What could possibly account for this bewildering phenomenon?

The concept of cognitive dissonance has emerged as one of the dominant theories in psychology to explain how incompatible cognitions produce psychological discomfort (or dissonance) that provide a powerful motivation to resolve such tensions, either by changing one’s thoughts or actions to remove any cognitive contradictions. A classic study on this phenomenon established that people who were given less monetary compensation ($1) were more likely to “lie” about how much they enjoyed a monotonous task of arranging pegs to recruit another subject, compared to people who were given more monetary compensation ($20). Unlike the people in the latter group who received sufficient external justification to lie, people in the former group were not so much lying as changing their beliefs to resolve the discomfort (or dissonance) between two inconsistent actions (lying to a new recruit) and beliefs (that the task was boring) (Festinger & Carlsmith, 1959).

Festinger’s (1957) dissonance theory asserts that the psychological drive for cognitive consistency is as essential a core motive as the drive to satiate hunger and thirst. In relation to voting behavior and political activity, for example, research has corroborated the impact of actions on political preferences and beliefs as delineated in Festinger’s theory. In their analysis of young people (20 and 21 years old) who were eligible to vote in the previous election and those who were ineligible to vote (18 and 19 years old) from 1976 to 1996, Mullainathan and Washington (2007) found that eligible youth were almost twice as polarized as ineligible voters in their views of their chosen candidate and political party when surveyed two years later; voters were three times more polarized than non-voters when results were scaled by turnout. This means that an 18-year-old eligible voter who was able to express support for Bill Clinton through the concrete act of voting at the polls in 1996 would be more likely to hold a more favorable view of Clinton in 1998 despite a decline in his approval ratings compared to a 17-year-old Clinton supporter who was unable to vote. Another study by Dinas (2014) corroborates these findings, suggesting that the act of voting in an election serves as a reinforcement of partisan sentiment by bolstering group identity.

Over the years, however, Festinger’s proposition of dissonance reduction as a core universal motive has been challenged in subsequent studies. Researchers have found evidence of other factors that complicate the seemingly straightforward narrative of cognitive consonance. Political ideology has been identified as a form of motivated social cognition, wherein conservatives are more epistemically orientated to favor structure, certainty, and closure, and thus, would be more strongly motivated to avoid dissonance-arousing tasks compared to liberals. Current research supports this theory, with one study finding that supporters of Republican presidents were less likely to comply with instructions to write a counter-attitudinal essay about who made a “better president” compared to supporters of Democratic presidents (Nam, Jost, & Van Bavel, 2013).

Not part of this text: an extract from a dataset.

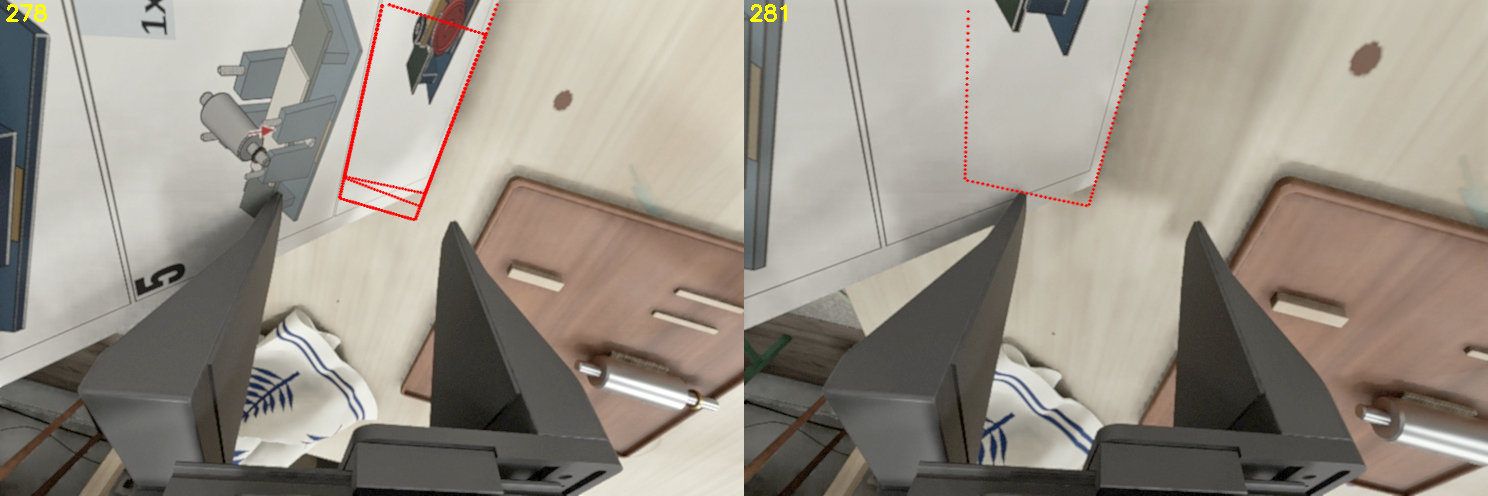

Adding another layer of complication to the initial theory of cognitive dissonance is the concept of partisan selective exposure, which drives people to seek information that affirms their political viewpoints. Although technological advances have led to a proliferation of news sources that are diverse in content and ideology, scholars have found that nearly a quarter of news consumers almost exclusively utilize attitude-consistent news sources. Mertzger, Hartsell, and Flanagin (2015) posit that such biased news consumption is a result of perceptions of credibility rather than the need to reduce cognitive dissonance. Contrary to logical assumptions, Gunther and Schmitt (2004) found that while attitude-incongruent information initially garnered more attention from people, they ultimately perceived attitude-congruent information as unbiased. Mertzger, Hartsell, and Flanagin (2015) found similar results where participants judged attitude-consistent and unbiased sources as equally credible, while judging attitude challenging sources as less credible than both the attitude-consistent and unbiased sources.

While the results of this last study may provide a more optimistic outlook on political polarization in the US, it is only a paltry assurance considering the ease with which recent events have been distorted and packaged as real news. One only has to take a look at how evidence on the actual size of Trump’s inauguration crowd was manipulated by examining the coverage of this event on CNN versus the Independent Journal Review (IJR), which has been touted as the right wing’s version of Upworthy. CNN published a side-by-side comparison of Obama’s and Trump’s inauguration crowd photos, acknowledging the time and context of each:

“The photo of Trump’s inauguration was taken from television during his speech — peak time for the crowd.

The photo of Obama’s inauguration was taken by Getty and doesn’t indicate the time, but Trump’s should represent his largest audience.”

In contrast, IJR – whose Facebook page, Conservative Daily, has 3.2 million likes – presented the same event with photo evidence from CNN very differently, asserting that one of the photos shows the crowd going “all the way back to two blocks away from the base of the Washington Monument. That is a distance of approximately 1 mile.”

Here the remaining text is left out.